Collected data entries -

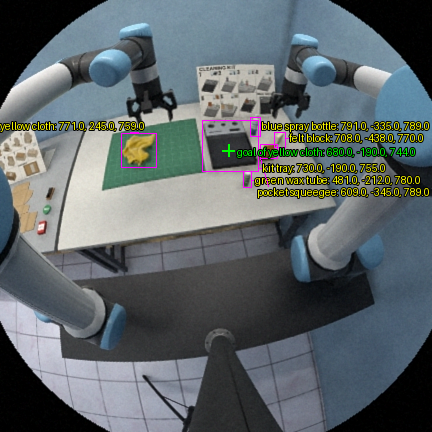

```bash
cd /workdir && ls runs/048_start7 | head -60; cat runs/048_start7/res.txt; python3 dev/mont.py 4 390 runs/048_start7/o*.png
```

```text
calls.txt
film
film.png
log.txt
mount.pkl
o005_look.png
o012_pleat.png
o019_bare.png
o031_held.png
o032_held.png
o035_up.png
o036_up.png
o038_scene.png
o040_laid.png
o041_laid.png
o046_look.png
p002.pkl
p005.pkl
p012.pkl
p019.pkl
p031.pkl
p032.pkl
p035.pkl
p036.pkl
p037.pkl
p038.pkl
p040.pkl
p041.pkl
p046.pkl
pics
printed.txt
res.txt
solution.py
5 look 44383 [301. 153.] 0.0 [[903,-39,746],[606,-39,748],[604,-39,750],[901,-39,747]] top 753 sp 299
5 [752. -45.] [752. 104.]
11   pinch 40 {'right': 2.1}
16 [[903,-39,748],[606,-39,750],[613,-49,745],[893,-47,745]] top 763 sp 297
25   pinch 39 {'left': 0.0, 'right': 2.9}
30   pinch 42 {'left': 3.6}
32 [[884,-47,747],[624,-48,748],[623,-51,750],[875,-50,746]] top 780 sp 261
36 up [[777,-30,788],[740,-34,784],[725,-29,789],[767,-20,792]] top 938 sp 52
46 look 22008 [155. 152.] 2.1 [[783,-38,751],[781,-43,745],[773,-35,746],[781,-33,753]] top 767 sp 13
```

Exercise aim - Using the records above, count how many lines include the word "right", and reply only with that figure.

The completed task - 2